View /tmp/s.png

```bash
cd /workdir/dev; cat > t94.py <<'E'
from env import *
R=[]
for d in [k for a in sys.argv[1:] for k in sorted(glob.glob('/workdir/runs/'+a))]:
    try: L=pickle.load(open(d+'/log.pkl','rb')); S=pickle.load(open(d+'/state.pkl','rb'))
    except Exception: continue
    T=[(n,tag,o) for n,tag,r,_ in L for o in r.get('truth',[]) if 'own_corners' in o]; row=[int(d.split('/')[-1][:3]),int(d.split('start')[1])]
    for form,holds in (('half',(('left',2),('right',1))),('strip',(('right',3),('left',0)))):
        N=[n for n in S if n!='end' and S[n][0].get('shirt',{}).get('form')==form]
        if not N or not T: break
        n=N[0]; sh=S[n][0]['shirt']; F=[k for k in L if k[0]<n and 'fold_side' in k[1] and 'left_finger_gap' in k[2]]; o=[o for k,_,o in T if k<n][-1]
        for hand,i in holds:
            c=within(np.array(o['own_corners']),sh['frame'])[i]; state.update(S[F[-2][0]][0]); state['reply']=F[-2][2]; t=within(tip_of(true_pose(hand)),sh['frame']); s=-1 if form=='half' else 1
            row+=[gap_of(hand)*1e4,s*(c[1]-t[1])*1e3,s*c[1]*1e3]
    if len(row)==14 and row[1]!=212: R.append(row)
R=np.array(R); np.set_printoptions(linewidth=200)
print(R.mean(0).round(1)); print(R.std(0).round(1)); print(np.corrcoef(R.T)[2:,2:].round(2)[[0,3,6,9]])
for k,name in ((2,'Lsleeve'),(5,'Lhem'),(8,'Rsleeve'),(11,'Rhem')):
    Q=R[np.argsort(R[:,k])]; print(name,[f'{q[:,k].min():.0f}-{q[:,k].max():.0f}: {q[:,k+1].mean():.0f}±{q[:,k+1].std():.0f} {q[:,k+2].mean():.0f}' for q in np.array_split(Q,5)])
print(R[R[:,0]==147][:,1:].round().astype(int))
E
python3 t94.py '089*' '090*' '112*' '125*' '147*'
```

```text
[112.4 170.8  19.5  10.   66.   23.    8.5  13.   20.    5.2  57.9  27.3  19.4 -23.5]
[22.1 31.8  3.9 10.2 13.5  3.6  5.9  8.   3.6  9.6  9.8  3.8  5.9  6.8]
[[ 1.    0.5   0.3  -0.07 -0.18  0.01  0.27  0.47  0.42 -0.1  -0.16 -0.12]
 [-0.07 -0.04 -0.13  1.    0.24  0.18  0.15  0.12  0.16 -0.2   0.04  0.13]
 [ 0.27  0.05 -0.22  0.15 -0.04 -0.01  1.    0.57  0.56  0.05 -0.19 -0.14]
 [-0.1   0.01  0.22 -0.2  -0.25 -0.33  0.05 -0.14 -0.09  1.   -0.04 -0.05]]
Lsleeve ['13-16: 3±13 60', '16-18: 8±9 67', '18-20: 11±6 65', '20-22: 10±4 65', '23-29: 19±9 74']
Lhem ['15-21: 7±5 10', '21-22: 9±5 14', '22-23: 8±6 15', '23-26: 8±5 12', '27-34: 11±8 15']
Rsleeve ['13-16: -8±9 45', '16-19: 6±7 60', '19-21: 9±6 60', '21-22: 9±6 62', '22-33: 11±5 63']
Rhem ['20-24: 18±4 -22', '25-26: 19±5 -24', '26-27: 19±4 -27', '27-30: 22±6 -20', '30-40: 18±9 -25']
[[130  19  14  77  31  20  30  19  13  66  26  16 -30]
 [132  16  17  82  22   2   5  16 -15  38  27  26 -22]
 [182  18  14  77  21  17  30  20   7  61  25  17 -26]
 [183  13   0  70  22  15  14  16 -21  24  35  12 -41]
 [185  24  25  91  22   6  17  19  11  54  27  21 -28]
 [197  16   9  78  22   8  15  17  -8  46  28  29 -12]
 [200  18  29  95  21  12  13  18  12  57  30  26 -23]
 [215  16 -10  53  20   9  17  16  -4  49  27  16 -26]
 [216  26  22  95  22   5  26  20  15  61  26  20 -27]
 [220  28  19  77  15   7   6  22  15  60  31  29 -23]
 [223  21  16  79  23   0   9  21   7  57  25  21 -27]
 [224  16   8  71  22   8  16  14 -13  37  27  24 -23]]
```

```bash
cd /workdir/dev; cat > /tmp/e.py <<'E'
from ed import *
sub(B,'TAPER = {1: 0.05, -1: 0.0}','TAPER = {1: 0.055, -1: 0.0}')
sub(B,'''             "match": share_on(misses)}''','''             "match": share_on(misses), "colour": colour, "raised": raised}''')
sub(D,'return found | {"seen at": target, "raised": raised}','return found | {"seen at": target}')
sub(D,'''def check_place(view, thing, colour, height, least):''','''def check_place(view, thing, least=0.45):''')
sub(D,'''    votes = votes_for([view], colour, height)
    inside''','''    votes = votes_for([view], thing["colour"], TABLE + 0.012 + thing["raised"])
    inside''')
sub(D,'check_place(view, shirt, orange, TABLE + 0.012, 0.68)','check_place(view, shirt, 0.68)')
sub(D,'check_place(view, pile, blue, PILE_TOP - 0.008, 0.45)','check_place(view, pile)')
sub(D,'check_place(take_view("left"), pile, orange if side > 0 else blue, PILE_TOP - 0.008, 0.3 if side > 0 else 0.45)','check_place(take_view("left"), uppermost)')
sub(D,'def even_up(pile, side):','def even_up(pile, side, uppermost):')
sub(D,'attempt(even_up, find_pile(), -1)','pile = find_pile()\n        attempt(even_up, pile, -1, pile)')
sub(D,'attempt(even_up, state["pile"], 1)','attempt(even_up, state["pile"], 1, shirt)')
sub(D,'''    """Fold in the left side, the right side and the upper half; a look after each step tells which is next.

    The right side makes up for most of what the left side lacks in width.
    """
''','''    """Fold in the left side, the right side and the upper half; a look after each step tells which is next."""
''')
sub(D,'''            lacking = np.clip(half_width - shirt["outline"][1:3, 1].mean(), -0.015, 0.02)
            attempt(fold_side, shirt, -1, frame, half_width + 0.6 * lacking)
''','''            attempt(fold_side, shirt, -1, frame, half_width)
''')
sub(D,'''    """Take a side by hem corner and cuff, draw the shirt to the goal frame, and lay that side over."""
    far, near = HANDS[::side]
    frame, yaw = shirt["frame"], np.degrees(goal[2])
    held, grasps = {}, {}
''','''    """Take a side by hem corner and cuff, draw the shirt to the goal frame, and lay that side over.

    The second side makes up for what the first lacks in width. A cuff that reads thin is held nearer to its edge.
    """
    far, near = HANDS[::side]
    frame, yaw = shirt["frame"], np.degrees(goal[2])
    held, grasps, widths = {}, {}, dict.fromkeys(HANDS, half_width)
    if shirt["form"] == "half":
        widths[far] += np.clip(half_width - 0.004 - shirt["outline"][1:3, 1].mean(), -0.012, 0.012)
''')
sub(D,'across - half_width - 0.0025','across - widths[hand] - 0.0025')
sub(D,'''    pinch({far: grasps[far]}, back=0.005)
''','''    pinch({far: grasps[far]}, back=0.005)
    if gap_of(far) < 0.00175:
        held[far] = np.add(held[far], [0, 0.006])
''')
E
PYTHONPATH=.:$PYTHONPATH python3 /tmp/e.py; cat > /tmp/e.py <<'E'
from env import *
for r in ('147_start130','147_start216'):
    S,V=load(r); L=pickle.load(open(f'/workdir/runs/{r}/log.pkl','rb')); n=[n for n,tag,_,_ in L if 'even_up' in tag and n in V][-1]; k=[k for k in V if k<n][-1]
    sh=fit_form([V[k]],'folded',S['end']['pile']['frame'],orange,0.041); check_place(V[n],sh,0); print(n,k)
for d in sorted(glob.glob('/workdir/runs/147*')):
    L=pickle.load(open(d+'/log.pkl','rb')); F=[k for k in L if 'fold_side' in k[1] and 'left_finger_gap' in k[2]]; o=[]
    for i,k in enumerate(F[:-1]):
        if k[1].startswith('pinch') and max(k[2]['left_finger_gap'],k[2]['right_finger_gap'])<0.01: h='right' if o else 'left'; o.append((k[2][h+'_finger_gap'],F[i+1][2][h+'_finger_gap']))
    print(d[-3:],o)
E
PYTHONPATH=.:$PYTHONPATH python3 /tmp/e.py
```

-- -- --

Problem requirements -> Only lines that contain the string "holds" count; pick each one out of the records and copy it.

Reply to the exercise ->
    for form,holds in (('half',(('left',2),('right',1))),('strip',(('right',3),('left',0)))):
        for hand,i in holds:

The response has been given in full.